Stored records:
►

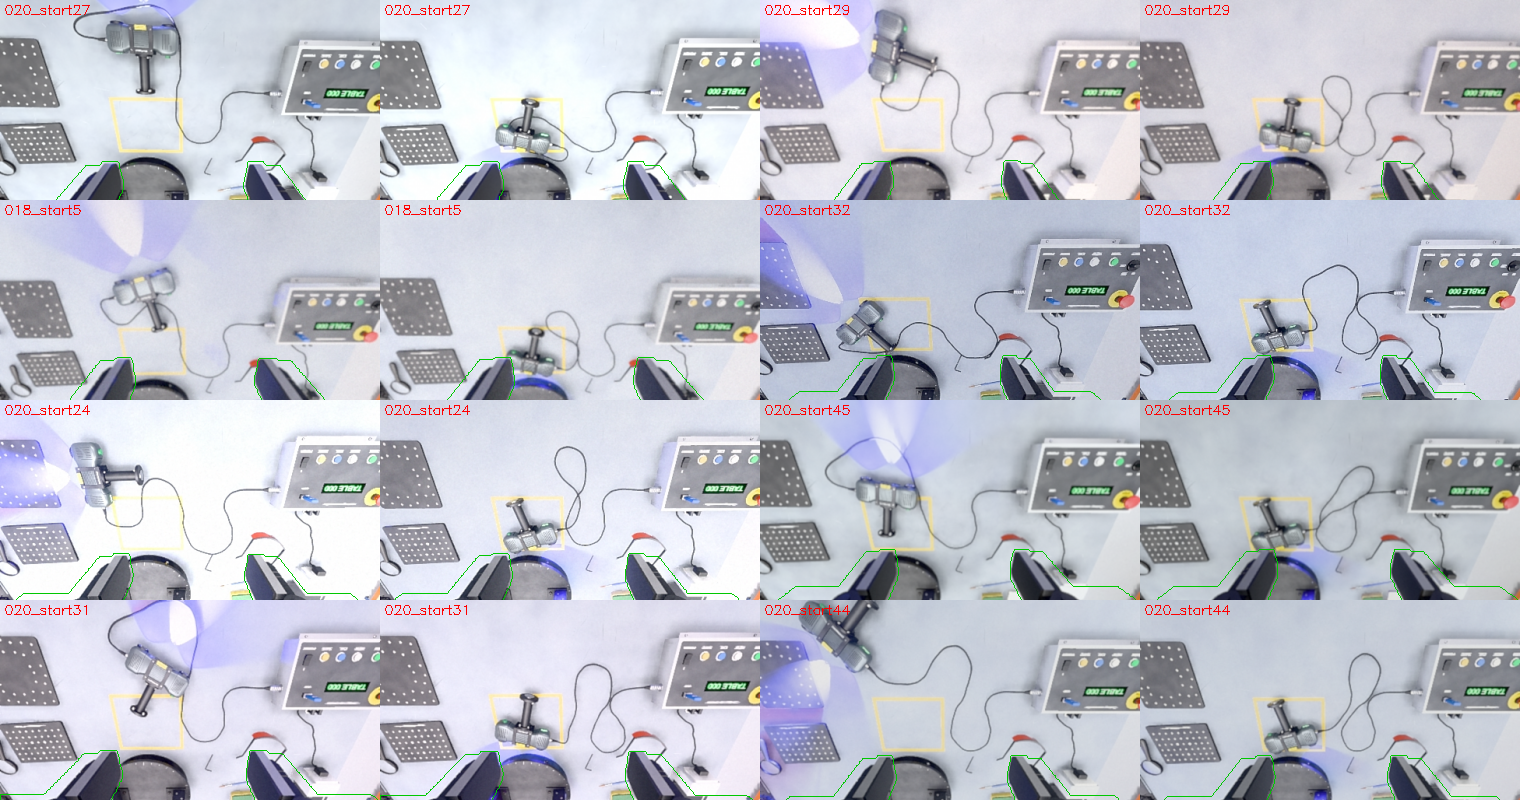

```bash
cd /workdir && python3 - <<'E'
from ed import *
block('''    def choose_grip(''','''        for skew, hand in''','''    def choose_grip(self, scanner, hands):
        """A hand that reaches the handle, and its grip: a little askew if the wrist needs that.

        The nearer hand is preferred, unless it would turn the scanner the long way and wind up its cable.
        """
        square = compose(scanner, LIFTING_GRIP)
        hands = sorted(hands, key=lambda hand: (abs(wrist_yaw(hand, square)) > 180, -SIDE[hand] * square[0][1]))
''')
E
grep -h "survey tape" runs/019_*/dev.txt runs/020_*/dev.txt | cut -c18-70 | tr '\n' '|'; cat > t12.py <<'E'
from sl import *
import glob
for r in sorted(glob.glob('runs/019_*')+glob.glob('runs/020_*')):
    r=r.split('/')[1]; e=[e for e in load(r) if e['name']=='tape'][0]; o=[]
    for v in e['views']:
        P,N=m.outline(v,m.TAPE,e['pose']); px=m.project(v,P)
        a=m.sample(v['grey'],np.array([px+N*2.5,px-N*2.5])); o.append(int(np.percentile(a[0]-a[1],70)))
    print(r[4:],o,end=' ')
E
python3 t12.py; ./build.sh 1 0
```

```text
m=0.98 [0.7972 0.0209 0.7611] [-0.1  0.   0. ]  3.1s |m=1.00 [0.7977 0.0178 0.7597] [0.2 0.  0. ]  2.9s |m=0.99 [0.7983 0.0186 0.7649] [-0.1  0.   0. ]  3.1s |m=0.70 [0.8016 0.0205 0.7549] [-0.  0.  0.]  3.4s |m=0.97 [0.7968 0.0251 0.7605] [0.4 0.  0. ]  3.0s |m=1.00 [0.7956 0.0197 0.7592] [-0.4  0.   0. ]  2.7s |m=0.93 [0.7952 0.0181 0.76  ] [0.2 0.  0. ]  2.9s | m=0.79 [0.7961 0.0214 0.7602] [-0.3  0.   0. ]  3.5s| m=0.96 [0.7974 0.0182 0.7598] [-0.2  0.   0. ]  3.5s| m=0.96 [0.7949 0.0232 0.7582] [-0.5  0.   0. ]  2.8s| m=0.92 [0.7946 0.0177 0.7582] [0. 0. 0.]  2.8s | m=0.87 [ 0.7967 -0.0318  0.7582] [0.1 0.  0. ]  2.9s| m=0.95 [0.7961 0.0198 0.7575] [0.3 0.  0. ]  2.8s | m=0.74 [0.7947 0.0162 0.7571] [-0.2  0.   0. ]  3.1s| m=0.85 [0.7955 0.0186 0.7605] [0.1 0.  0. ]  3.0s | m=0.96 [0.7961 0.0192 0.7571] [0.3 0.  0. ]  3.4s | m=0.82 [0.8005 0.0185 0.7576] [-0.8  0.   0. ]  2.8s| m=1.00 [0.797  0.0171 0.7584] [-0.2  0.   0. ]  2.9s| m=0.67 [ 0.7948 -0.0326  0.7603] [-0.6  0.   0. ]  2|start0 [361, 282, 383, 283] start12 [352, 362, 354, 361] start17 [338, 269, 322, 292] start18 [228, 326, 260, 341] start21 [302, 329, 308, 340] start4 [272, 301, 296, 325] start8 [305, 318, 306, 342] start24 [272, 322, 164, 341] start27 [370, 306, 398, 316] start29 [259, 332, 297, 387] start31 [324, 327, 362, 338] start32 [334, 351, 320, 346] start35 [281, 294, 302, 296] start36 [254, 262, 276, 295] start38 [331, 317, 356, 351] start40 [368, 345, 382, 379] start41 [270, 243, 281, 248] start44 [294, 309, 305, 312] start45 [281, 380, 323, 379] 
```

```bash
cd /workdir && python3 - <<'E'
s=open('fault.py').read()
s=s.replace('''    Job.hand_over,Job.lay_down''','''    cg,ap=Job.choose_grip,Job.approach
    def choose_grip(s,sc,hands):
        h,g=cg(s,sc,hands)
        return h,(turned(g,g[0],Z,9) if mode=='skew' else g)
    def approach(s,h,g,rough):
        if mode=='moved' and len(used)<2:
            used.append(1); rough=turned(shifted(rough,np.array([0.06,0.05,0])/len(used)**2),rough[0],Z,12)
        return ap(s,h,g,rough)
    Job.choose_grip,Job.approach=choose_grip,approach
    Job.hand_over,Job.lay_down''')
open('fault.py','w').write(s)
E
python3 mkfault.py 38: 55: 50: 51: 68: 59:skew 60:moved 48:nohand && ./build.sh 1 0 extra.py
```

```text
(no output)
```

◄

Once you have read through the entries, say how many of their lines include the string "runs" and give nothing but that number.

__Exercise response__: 2